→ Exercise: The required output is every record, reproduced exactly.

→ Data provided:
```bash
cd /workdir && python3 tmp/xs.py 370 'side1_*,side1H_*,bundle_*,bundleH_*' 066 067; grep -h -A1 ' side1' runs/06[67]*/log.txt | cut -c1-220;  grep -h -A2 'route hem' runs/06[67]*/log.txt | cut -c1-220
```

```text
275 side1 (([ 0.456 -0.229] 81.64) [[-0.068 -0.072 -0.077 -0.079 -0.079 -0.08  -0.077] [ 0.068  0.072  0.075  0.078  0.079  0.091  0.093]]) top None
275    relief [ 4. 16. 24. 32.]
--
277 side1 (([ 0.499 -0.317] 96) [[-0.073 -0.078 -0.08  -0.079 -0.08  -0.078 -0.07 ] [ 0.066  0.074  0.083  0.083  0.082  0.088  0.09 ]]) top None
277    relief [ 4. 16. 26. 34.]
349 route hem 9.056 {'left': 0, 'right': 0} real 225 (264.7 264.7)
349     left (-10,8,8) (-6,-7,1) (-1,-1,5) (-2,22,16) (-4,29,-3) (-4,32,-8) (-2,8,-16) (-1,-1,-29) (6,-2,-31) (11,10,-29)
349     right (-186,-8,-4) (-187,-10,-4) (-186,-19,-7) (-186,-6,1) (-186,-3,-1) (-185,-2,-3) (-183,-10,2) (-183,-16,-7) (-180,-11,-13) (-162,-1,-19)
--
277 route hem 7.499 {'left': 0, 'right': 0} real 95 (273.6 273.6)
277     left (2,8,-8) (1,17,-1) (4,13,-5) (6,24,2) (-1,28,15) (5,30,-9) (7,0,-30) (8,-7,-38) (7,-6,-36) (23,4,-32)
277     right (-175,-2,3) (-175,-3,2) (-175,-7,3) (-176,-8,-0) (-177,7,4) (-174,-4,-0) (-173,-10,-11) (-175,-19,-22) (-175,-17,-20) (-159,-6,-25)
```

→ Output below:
```bash
cd /workdir && python3 tmp/xs.py 370 'side1_*,side1H_*,bundle_*,bundleH_*' 066 067; grep -h -A1 ' side1' runs/06[67]*/log.txt | cut -c1-220;  grep -h -A2 'route hem' runs/06[67]*/log.txt | cut -c1-220
```

```text
275 side1 (([ 0.456 -0.229] 81.64) [[-0.068 -0.072 -0.077 -0.079 -0.079 -0.08  -0.077] [ 0.068  0.072  0.075  0.078  0.079  0.091  0.093]]) top None
275    relief [ 4. 16. 24. 32.]
--
277 side1 (([ 0.499 -0.317] 96) [[-0.073 -0.078 -0.08  -0.079 -0.08  -0.078 -0.07 ] [ 0.066  0.074  0.083  0.083  0.082  0.088  0.09 ]]) top None
277    relief [ 4. 16. 26. 34.]
349 route hem 9.056 {'left': 0, 'right': 0} real 225 (264.7 264.7)
349     left (-10,8,8) (-6,-7,1) (-1,-1,5) (-2,22,16) (-4,29,-3) (-4,32,-8) (-2,8,-16) (-1,-1,-29) (6,-2,-31) (11,10,-29)
349     right (-186,-8,-4) (-187,-10,-4) (-186,-19,-7) (-186,-6,1) (-186,-3,-1) (-185,-2,-3) (-183,-10,2) (-183,-16,-7) (-180,-11,-13) (-162,-1,-19)
--
277 route hem 7.499 {'left': 0, 'right': 0} real 95 (273.6 273.6)
277     left (2,8,-8) (1,17,-1) (4,13,-5) (6,24,2) (-1,28,15) (5,30,-9) (7,0,-30) (8,-7,-38) (7,-6,-36) (23,4,-32)
277     right (-175,-2,3) (-175,-3,2) (-175,-7,3) (-176,-8,-0) (-177,7,4) (-174,-4,-0) (-173,-10,-11) (-175,-19,-22) (-175,-17,-20) (-159,-6,-25)
```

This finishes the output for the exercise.